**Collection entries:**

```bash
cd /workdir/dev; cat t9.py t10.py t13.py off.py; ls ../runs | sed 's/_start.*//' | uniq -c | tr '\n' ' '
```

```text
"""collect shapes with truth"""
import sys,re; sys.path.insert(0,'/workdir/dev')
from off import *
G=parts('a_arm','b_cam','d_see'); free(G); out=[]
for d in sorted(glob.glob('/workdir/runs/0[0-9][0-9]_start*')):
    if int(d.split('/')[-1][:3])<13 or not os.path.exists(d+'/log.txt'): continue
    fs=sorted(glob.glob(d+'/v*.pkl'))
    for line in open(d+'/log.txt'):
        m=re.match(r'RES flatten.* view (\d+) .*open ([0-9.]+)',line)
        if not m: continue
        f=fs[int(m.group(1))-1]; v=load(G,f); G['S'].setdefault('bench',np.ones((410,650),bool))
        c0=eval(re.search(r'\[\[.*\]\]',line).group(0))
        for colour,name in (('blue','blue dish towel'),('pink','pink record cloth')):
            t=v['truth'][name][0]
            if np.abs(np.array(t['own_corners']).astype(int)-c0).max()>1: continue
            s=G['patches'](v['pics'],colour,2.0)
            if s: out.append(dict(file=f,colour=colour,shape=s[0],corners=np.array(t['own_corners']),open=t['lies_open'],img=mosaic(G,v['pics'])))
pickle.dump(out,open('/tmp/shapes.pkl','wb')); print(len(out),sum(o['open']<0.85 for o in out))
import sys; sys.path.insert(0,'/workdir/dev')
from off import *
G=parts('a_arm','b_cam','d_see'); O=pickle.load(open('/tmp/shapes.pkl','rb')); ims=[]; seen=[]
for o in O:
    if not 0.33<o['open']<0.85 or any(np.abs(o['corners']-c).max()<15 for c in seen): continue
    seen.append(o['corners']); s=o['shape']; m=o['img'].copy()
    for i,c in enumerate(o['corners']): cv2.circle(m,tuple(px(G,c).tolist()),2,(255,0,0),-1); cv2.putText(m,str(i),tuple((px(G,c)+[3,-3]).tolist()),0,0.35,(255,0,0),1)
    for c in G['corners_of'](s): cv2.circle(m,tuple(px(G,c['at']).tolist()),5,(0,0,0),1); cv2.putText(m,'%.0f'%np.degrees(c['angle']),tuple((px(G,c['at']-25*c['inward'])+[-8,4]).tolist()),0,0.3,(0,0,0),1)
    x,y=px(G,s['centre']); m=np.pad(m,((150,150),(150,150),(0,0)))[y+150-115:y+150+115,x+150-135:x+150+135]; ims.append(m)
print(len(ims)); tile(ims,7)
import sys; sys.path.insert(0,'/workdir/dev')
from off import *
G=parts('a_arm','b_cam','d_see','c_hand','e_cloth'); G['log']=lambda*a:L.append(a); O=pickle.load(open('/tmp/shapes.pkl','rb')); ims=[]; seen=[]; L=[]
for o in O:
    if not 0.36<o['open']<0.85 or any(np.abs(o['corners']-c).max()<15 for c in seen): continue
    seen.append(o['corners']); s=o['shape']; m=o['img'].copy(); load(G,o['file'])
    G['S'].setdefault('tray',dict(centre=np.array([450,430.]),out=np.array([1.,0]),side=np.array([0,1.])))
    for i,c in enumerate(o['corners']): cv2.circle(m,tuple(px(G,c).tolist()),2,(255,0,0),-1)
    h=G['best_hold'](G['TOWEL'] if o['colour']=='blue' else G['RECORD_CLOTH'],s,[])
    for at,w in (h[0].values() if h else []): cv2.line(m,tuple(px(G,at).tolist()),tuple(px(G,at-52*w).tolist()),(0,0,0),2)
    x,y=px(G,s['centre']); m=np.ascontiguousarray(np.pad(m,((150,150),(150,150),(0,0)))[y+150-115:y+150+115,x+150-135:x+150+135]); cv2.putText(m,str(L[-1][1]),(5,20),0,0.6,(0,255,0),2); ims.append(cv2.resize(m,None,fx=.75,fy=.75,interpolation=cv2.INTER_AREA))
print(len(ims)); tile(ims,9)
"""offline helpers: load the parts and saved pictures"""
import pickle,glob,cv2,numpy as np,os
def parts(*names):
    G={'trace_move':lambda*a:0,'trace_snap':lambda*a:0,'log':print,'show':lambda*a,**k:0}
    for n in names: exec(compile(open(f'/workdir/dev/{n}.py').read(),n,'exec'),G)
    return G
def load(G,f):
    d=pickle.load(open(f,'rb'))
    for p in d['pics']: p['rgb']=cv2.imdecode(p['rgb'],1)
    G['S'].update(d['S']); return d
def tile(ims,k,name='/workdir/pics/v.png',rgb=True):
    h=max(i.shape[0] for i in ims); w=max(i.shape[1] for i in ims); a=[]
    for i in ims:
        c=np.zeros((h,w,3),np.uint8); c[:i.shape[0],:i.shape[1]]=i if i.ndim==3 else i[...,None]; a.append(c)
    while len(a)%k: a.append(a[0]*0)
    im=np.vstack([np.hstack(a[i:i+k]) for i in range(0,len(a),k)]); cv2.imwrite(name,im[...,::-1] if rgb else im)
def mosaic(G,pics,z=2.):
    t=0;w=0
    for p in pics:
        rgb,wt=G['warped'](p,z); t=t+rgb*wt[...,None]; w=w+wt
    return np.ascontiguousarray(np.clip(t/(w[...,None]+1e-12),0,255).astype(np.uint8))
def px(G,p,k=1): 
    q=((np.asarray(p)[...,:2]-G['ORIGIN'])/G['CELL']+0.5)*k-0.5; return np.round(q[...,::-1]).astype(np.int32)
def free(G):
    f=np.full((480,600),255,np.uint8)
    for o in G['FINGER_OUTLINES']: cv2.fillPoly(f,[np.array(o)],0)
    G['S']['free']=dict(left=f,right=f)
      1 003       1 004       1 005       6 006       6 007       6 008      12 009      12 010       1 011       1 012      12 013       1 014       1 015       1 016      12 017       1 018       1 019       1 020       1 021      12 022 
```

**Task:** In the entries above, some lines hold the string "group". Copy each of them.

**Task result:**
        f=fs[int(m.group(1))-1]; v=load(G,f); G['S'].setdefault('bench',np.ones((410,650),bool))
        c0=eval(re.search(r'\[\[.*\]\]',line).group(0))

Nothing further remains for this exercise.